Recently, I met this problem.

Given a string S. Count the number of substring of S which is a palindrome. A substring is a contiguous sequence of characters within a string(a character is still considered as a substring). A palindrome is a string which is the same when reading forward and backward.

Here I share two solutions to this problem. You can submit your solution here

Dynamic Programming solution O(N ^ 2)

We define dp[i][j] = 0 if the substring s[i..j] is a palindrome and 1 otherwise.

We will fill in this table.

First, every character is a palindrome.

Second, every string of 2 have the same character is a palindrome.

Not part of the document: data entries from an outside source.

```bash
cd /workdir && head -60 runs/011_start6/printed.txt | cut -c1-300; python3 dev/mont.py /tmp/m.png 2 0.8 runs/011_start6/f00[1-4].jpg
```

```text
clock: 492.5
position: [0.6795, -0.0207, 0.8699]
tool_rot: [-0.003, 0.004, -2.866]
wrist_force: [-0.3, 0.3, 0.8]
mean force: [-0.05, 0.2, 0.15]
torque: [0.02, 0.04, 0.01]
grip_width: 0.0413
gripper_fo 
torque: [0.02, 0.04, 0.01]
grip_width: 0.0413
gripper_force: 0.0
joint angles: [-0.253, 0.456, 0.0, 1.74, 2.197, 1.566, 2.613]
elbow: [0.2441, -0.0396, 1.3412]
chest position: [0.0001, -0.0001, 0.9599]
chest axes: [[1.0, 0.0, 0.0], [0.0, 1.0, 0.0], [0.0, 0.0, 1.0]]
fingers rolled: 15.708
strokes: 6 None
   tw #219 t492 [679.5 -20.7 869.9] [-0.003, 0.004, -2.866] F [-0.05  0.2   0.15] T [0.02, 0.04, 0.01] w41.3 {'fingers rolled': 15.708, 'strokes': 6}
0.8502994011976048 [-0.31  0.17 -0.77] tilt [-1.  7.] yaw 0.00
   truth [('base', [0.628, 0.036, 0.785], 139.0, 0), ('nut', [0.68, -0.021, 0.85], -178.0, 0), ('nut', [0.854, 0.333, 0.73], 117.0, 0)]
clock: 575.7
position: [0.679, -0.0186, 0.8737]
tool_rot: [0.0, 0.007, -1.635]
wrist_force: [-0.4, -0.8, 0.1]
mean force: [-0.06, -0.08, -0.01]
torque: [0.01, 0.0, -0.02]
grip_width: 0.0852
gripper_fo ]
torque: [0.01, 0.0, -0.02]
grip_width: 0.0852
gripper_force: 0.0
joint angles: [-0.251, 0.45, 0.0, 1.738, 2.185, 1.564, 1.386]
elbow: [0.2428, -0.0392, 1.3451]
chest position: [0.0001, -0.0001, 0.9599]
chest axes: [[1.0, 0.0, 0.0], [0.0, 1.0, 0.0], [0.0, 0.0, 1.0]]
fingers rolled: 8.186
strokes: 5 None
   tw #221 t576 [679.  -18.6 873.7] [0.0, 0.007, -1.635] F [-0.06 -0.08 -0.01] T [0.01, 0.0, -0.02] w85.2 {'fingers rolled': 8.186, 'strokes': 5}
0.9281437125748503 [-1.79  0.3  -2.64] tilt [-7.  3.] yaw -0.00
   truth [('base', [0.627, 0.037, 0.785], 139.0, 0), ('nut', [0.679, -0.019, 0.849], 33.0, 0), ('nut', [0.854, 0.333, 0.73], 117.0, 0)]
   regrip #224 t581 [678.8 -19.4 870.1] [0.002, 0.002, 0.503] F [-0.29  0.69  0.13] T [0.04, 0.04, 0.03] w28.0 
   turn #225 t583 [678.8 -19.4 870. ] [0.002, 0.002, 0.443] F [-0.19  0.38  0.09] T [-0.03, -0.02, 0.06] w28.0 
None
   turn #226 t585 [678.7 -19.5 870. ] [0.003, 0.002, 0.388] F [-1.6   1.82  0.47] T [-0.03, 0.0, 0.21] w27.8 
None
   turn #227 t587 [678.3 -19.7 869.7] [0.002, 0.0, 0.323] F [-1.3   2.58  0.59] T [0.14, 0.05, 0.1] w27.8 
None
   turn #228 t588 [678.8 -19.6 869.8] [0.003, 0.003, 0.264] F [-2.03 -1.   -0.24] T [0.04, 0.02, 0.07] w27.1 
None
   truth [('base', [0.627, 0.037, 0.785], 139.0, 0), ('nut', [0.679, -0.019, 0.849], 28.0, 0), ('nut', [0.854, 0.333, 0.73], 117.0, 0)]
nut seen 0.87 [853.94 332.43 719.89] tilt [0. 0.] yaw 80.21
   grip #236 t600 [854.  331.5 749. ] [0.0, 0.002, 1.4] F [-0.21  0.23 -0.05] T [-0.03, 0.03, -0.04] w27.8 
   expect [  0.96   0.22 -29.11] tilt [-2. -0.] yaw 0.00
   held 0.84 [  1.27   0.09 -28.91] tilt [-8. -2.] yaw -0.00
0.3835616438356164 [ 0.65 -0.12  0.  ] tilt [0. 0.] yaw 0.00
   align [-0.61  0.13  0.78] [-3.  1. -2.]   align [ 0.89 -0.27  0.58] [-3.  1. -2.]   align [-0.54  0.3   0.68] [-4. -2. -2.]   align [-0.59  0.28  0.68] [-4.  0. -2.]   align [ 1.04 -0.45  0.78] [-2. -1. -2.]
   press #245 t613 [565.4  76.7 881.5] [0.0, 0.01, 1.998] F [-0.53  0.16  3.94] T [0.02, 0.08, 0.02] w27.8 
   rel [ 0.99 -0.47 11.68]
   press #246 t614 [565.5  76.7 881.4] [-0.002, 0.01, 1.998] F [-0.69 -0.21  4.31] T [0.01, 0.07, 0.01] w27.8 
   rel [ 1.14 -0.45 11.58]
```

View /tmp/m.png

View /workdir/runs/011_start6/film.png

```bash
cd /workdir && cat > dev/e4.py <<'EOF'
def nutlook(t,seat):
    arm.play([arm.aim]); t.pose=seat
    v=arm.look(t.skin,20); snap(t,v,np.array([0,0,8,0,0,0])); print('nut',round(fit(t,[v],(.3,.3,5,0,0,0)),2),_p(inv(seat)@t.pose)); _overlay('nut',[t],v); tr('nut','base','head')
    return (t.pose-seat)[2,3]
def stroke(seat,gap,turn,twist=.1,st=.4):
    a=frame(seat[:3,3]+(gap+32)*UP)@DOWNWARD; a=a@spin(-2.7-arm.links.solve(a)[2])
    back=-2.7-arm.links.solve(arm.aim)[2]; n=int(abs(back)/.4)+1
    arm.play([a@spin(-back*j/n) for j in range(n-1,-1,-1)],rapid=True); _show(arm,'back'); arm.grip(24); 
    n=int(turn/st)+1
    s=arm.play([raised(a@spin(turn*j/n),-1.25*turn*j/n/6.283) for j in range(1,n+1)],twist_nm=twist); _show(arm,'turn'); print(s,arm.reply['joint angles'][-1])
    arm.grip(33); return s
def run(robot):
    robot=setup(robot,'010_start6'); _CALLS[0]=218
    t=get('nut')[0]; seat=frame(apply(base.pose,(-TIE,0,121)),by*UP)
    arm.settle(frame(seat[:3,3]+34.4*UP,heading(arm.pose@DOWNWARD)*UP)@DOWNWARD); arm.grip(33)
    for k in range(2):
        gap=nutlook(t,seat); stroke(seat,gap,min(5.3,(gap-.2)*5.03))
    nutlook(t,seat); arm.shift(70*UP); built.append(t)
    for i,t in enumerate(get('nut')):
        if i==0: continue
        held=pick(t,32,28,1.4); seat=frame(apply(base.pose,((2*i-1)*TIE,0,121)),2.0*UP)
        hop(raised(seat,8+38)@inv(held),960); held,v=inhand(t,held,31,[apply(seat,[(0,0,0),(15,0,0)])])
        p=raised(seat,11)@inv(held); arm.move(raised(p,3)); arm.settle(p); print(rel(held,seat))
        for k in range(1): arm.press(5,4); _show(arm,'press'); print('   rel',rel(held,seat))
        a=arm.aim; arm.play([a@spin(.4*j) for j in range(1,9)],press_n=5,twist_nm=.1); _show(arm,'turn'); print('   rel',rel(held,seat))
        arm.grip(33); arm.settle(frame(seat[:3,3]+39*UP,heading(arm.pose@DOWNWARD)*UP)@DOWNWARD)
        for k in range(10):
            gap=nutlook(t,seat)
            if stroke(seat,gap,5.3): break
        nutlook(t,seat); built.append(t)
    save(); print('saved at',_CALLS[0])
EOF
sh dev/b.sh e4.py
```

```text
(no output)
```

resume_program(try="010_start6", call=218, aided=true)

Finnaly, if s[i..j] is a palindrome iif s[i] == s[j] and s[i + 1..j - 1] is a palindrome.

The answer is the number of 1 in the dp.

def countPalindromicSubstrings(self, s):
        n = len(s)
        
        dp = [[0 for i in range(n)] for j in range(n)]
        
        for i in range(n):
            dp[i][i] = 1
        answer = n # we have n palindromes already
        for col in range(1, len(s)):
            for row in range(col):
                if row == col - 1 and s[col] == s[row]: 
                    dp[row][col] = 1
                    answer += 1
                elif dp[row + 1][col - 1] == 1 and s[col] == s[row]:
                    dp[row][col] = 1
                    answer += 1
        
        return answer

Here, we use an 2d array and 2 loop to fill in this table so the time and space complexity of this approach are both O(N ^ 2).

O(1) space solution

In coding interview, the interviewer will probably ask you to improve the perfomance up to using O(1) space (i.e: create no extra space). Iterate over the array and treat each element as a center of a palindromic substring then try to expand to the left and to the right of this center. Every time s[left] == s[right] we increase the answer by one and break when we see s[left] != s[right]. A while loop will help us to do this.

def countPalindromicSubstrings(self, s):
        n = len(s)
        answer = 0
        for mid in range(n):
            left = right = mid # count for odd substrings
            while left >= 0 and right < n and s[left] == s[right]:
                left -= 1
                right += 1
                answer += 1
            left = mid
            right = mid + 1 # count for even substrings
            while left >= 0 and right < n and s[left] == s[right]:
                left -= 1
                right += 1
                answer += 1
        return answer

Here, the time complexity is still O(N ^ 2). But we only need to use an extra variable answer to store the answer. Hence, the space complexity is O(1).